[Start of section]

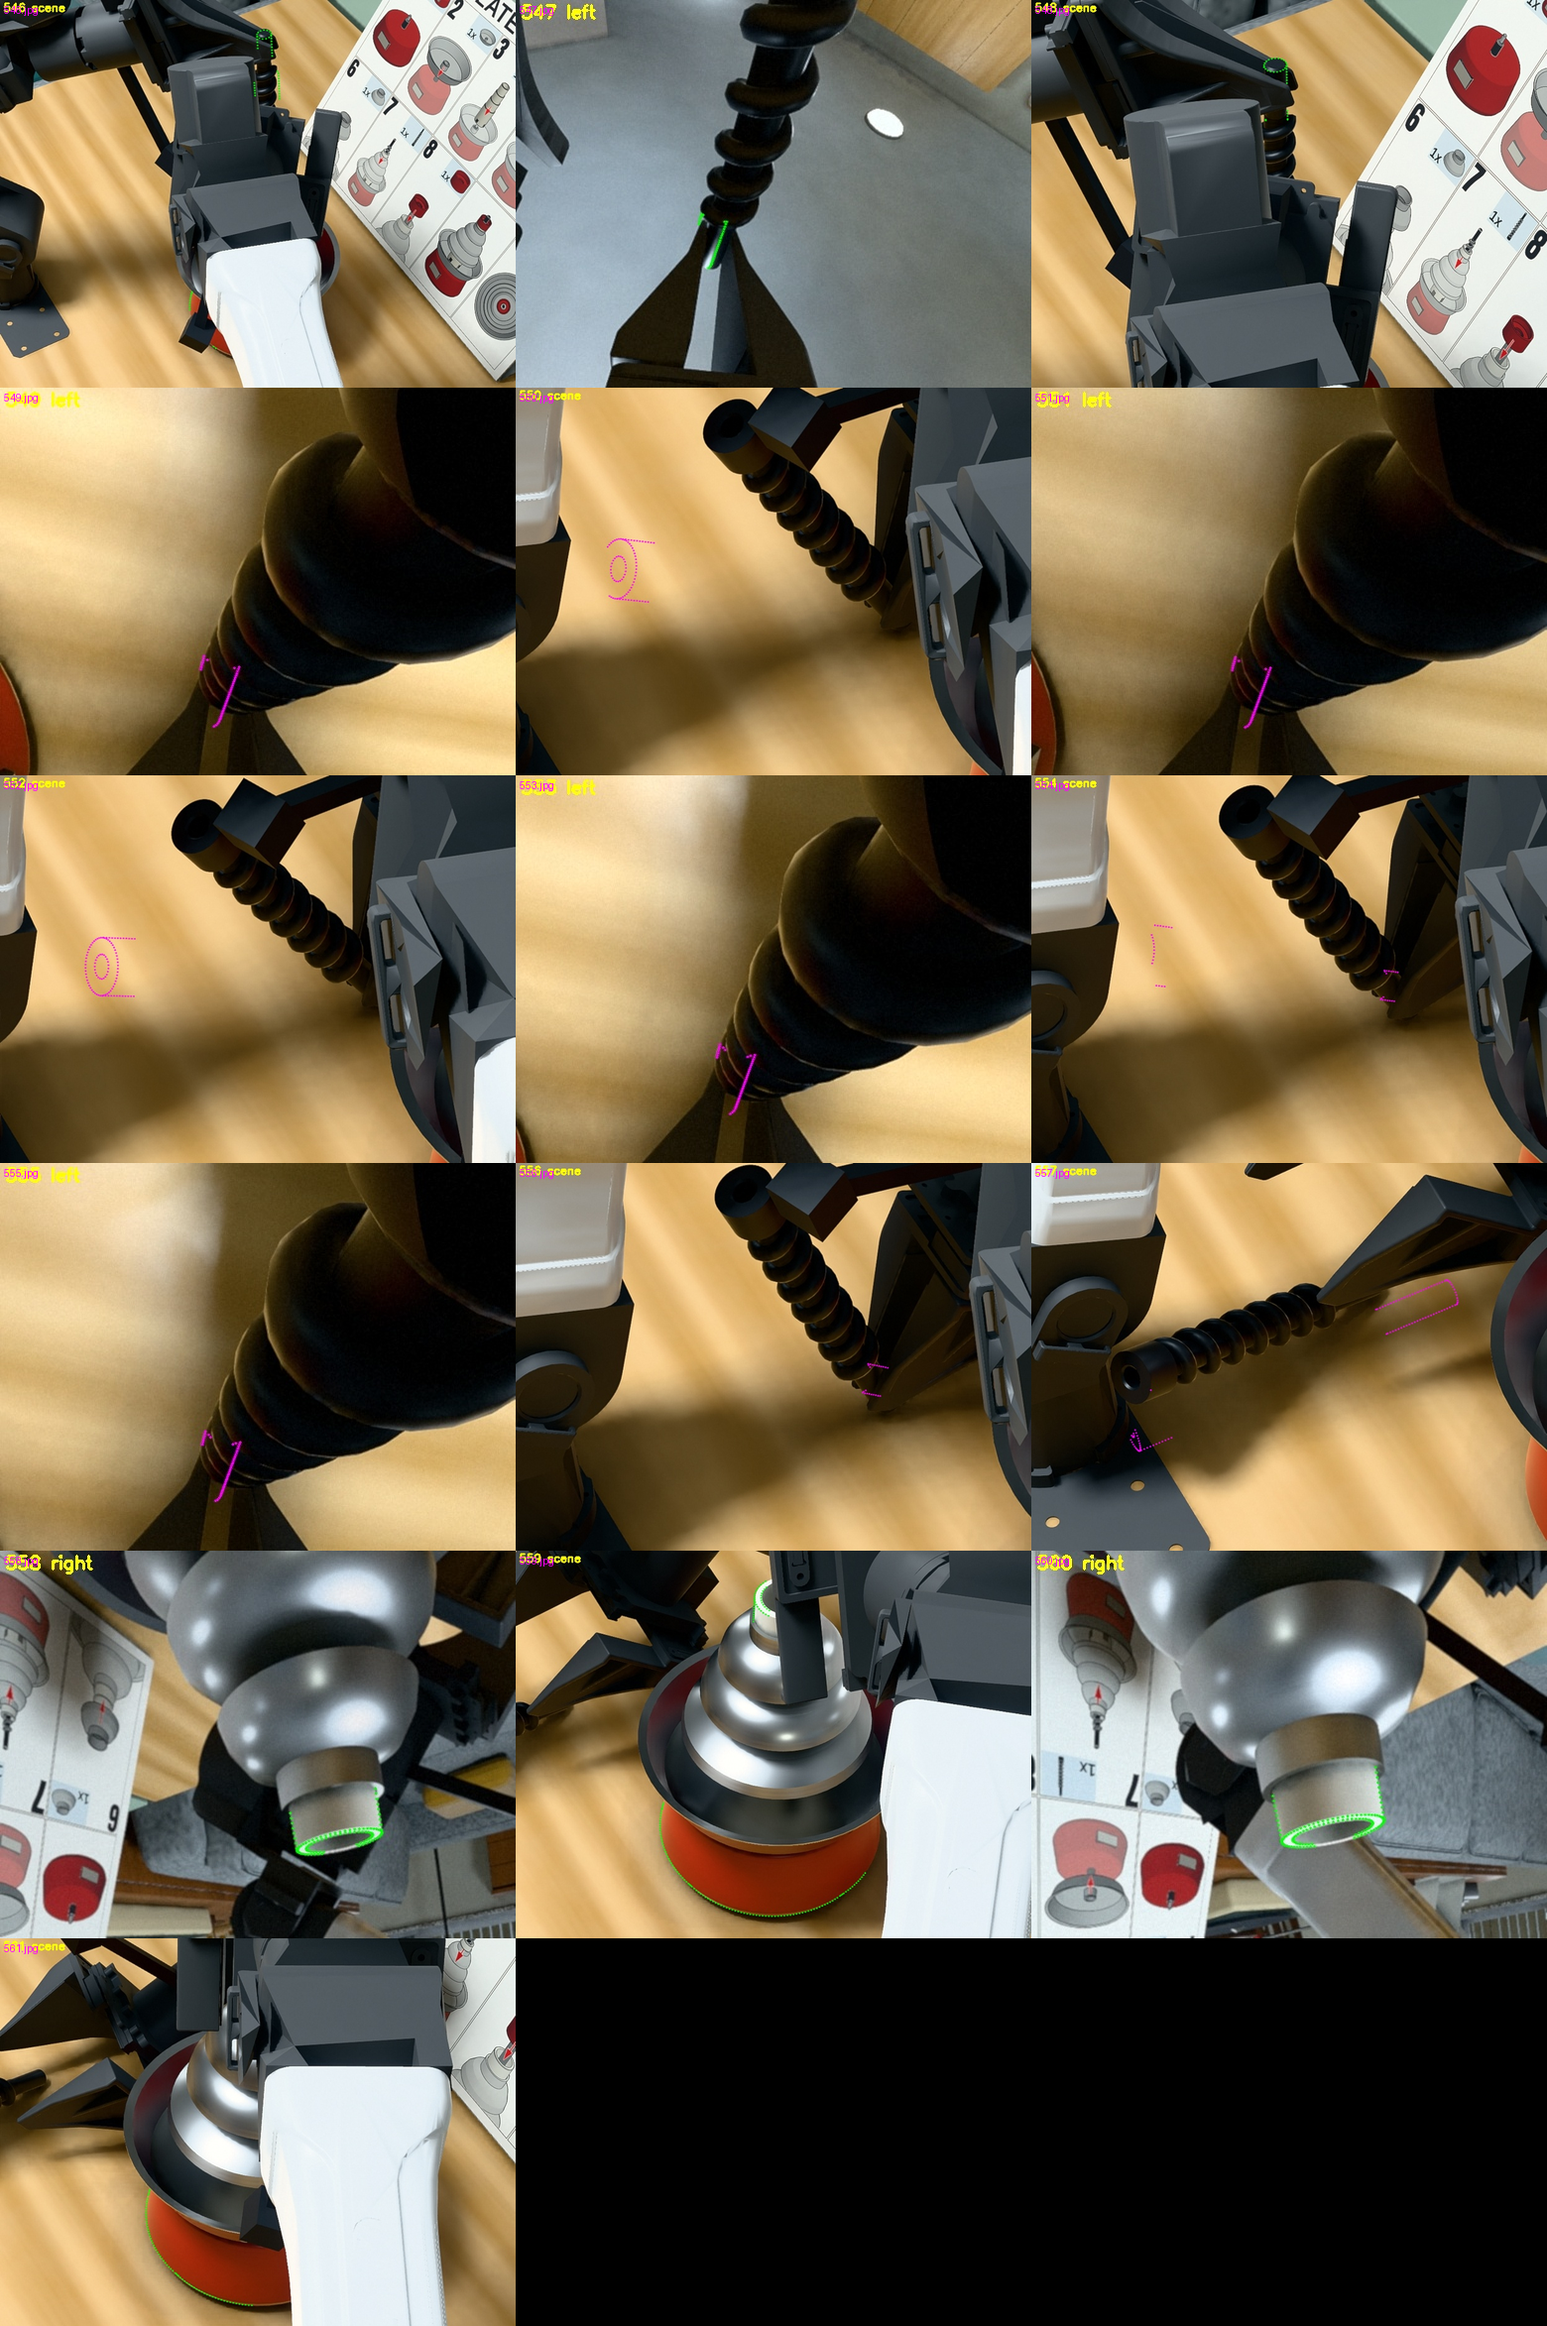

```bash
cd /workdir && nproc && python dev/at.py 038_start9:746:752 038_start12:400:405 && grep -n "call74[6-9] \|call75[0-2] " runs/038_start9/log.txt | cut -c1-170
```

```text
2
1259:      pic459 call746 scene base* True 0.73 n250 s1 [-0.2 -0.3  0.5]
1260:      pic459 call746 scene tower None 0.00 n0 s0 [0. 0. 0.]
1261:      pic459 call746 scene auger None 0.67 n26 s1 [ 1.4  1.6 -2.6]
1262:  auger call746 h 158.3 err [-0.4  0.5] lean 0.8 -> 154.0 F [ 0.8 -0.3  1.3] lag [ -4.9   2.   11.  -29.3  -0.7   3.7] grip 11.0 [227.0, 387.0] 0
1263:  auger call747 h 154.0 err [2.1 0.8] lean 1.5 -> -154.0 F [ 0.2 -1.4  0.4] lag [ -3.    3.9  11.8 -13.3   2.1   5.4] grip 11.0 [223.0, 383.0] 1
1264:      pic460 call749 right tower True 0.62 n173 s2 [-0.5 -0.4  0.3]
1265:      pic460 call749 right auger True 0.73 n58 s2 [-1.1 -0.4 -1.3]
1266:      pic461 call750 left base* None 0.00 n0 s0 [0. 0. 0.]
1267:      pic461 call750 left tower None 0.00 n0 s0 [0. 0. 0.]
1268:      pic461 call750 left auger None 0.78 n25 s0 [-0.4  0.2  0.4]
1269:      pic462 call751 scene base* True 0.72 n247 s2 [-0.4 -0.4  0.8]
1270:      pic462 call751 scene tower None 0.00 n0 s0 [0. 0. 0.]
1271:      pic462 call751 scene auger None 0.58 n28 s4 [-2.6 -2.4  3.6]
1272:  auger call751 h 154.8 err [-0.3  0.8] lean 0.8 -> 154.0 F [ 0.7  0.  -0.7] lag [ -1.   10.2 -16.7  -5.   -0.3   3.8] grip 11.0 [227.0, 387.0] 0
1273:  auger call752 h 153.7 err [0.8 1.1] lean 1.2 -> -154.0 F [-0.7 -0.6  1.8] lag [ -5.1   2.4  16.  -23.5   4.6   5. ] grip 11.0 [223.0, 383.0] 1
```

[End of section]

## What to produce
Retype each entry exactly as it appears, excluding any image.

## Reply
```bash
cd /workdir && nproc && python dev/at.py 038_start9:746:752 038_start12:400:405 && grep -n "call74[6-9] \|call75[0-2] " runs/038_start9/log.txt | cut -c1-170
```

```text
2
1259:      pic459 call746 scene base* True 0.73 n250 s1 [-0.2 -0.3  0.5]
1260:      pic459 call746 scene tower None 0.00 n0 s0 [0. 0. 0.]
1261:      pic459 call746 scene auger None 0.67 n26 s1 [ 1.4  1.6 -2.6]
1262:  auger call746 h 158.3 err [-0.4  0.5] lean 0.8 -> 154.0 F [ 0.8 -0.3  1.3] lag [ -4.9   2.   11.  -29.3  -0.7   3.7] grip 11.0 [227.0, 387.0] 0
1263:  auger call747 h 154.0 err [2.1 0.8] lean 1.5 -> -154.0 F [ 0.2 -1.4  0.4] lag [ -3.    3.9  11.8 -13.3   2.1   5.4] grip 11.0 [223.0, 383.0] 1
1264:      pic460 call749 right tower True 0.62 n173 s2 [-0.5 -0.4  0.3]
1265:      pic460 call749 right auger True 0.73 n58 s2 [-1.1 -0.4 -1.3]
1266:      pic461 call750 left base* None 0.00 n0 s0 [0. 0. 0.]
1267:      pic461 call750 left tower None 0.00 n0 s0 [0. 0. 0.]
1268:      pic461 call750 left auger None 0.78 n25 s0 [-0.4  0.2  0.4]
1269:      pic462 call751 scene base* True 0.72 n247 s2 [-0.4 -0.4  0.8]
1270:      pic462 call751 scene tower None 0.00 n0 s0 [0. 0. 0.]
1271:      pic462 call751 scene auger None 0.58 n28 s4 [-2.6 -2.4  3.6]
1272:  auger call751 h 154.8 err [-0.3  0.8] lean 0.8 -> 154.0 F [ 0.7  0.  -0.7] lag [ -1.   10.2 -16.7  -5.   -0.3   3.8] grip 11.0 [227.0, 387.0] 0
1273:  auger call752 h 153.7 err [0.8 1.1] lean 1.2 -> -154.0 F [-0.7 -0.6  1.8] lag [ -5.1   2.4  16.  -23.5   4.6   5. ] grip 11.0 [223.0, 383.0] 1
```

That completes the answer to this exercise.